German Finance Minister Wolfgang Schaeuble said they had already released 35.5 billion euros ($46.6 billion) in funds to cover eurozone participation in the bond swap, and that the remaining 94.5 billion euros, essentially loans to Athens, will probably be released next week.

"We are not out of the woods but we have taken an important big step," Schaeuble said.

EU Economics Affairs Commissioner Olli Rehn said the result of the swap offer was a "decisive contribution to financial stability in the euro area as a whole."

he head of the International Monetary Fund Christine Lagarde said in Washington: "This is an important step that will dramatically reduce Greece's medium-term financing needs and contribute to debt sustainability."

A large majority of private holders of Greek debt agreed to cancel half the money owed to them, enough for the swap to go forward.

Greek officials said the swap would shave around 100 billion euros from its total debt of roughly 350 billion euros.

The successful debt deal was a key condition of the second bailout, with Greece's parliament having already approved a raft of required measures to help balance the budget and liberalise the economy.

The swap announcement came shortly before official data showed that the Greek economy, in deep recession, has shrunk even more than expected.

The state statistics agency said the economy had contracted by 7.5 percent in the fourth quarter of 2011, revising a previous 7.0-percent estimate.

On an annual basis, this meant output shrank by 6.9 percent, compared with a previous forecast of 5.5 percent.

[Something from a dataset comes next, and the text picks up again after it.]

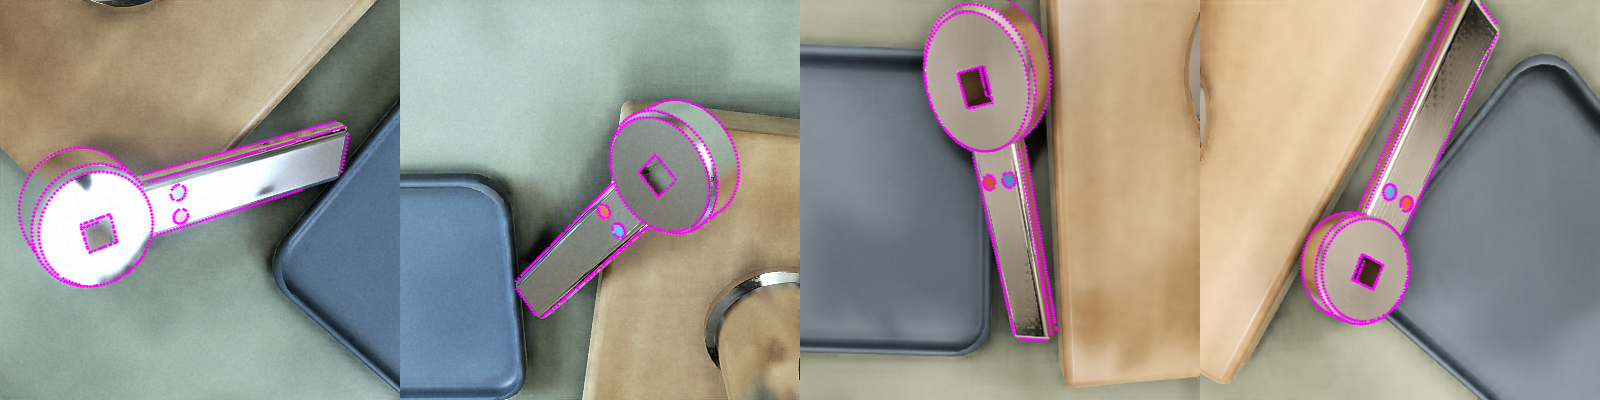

The high level of acceptance by private creditors met criteria for the EU and IMF to push on with an even bigger bailout for Greece, and Athens said it would mop up remaining bonds affected by the exchange in the next two weeks.

"Seven billion euros remain in reality," Greek Finance Minister Evangelos Venizelos told a news conference a few hours after the finance ministry said creditors had tendered bonds amounting to 83.5 percent of the debt to be cut.

On the basis of full acceptance, Greece would secure a write-off worth 107 billion euros.

It is hoped that will keep Athens on track to reducing its debt to a sustainable level of about 120 percent of annual output by 2020.

Venizelos said all bonds issued under Greek law had been accounted for by virtue of legislation -- known as collective action clauses -- which enable Greece to force compliance on all investors based on the majority decision to participate. A government source later said the clauses had been activated.

Holders of bonds issued under foreign law, and of bonds issued by state companies guaranteed by Greece, will be given until March 23 to decide, the minister said, while warning that investors would be "naive" to expect a better offer.

Fitch Ratings then cut Greece to a "restricted default" rating, which Fitch said constitutes "a sovereign default event under the agency's distressed debt exchange (DDE) rating criteria."

Success of the debt swap is a vital step for Greece to avoid a default as early as March 20 when it has to repay more than 14 billion euros in debt.

A default would be catastrophic for Greece, and could cost the eurozone up to one trillion euros and send shockwaves through global financial markets.

European shares closed moderately higher a day after sharp rallies on anticipation of the deal. The euro eased to $1.3115 from $1.3274 late on Thursday.

Anita Paluch, a trader at Gekko Global Markets in London reflected a widespread analyst view: "It (is) not that all the problems are gone, as this is just the beginning of the road to recovery."

The use by Greece of legal steps to force acceptance by recalcitrant bondholders could trigger anti-default insurance contracts, known as credit default swaps.

The German association of small investors SdK said Friday that it was considering a complaint against Greece for use of the collective action clauses.